Die sorgfältig ausgehandelte Waffenruhe wurde von der syrischen Armee nicht mehr eingehalten, nachdem die US-geführte Koalition am 17.9. Deir Ezzor angriff und dabei mehr als 60 syrische Soldaten tötete und 100 verletzte. Die USA behaupteten, es habe sich um ein „Versehen“ gehandelt.

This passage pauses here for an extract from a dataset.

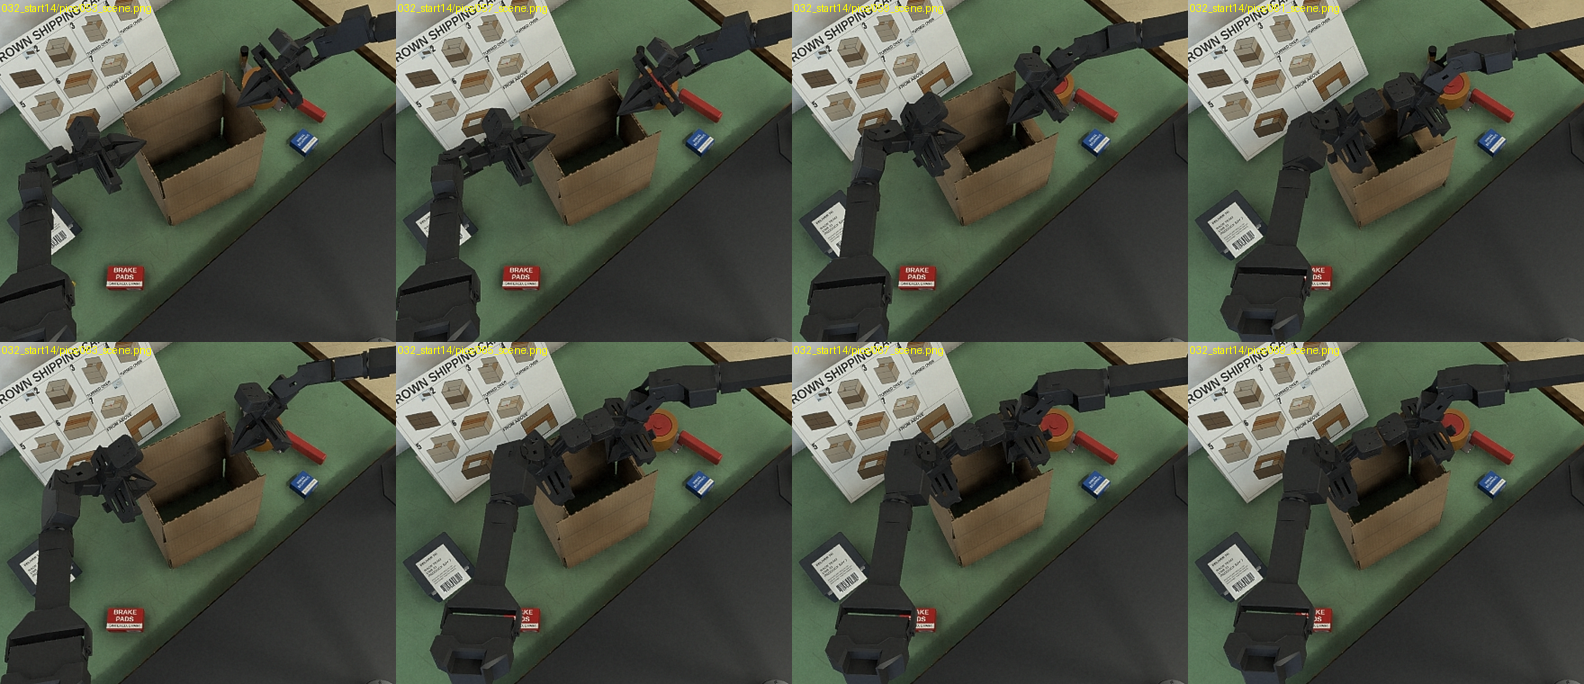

Amerikanische Experten meldeten angesichts der US-Aufklärungskapazitäten umgehend Zweifel an dieser Behauptung an. Der republikanische Landessenator Richard Black aus Virginia drückte in einem Schreiben an den syrischen UN-Botschafter Baschar Dschaafari sein „tiefstes Bedauern über die furchtbare Tragödie“ aus. „Ich kann zwar nicht sagen, ob dies ein absichtlicher Angriff war, aber die Frontlinie bei Deir Ezzor ist seit Jahren annähernd gleich geblieben und die Flugzeuge, die diese Stellungen angriffen, waren mit GPS- Satellitenzielerfassung ausgerüstet. Mir wird übel bei dem Gedanken, daß der Angriff möglicher-weise absichtlich unternommen wurde, um IS-Truppen dabei zu helfen, die heldenhaften Verteidiger der Stadt zu überwältigen...“
Er fährt fort: „Normalerweise würde ich den Angriff als Versehen abhaken. Aber das Außenministerium hat gelegentlich schon IS als nützliches Werkzeug im verdeckten Krieg der USA gegen Syrien betrachtet.“  

Oberst a.D. Patrick Lang, früherer Abteilungsleiter des Militärgeheimdienstes DIA, betonte ebenfalls, es sei kaum vorstellbar, daß das Pentagon mit seiner präzisen Satelliten- und Funkaufklärung nicht wußte, wie die Stellungen verliefen, vor allem da diese sich seit Monaten nicht verändert hatten. Als zwei Tage später tragischerweise ein UNHilfskonvoi angegriffen wurde, behaupteten USRegierungsvertreter sofort, es habe sich um syrische und/oder russische Luftangriffe gehandelt, bevor irgendwelche Beweise dafür vorlagen. Nachdem es zuerst in einer Stellungnahme der UN hieß, es seien Luftangriffe gewesen, korrigierte dies ein Sprecher später und erklärte, die UN könne die Ursache des Schadens nicht eindeutig klären. Russische und syrische Sprecher haben Hinweise auf Boden-Boden- Raketen von ISIS-nahen Gruppen vorgelegt.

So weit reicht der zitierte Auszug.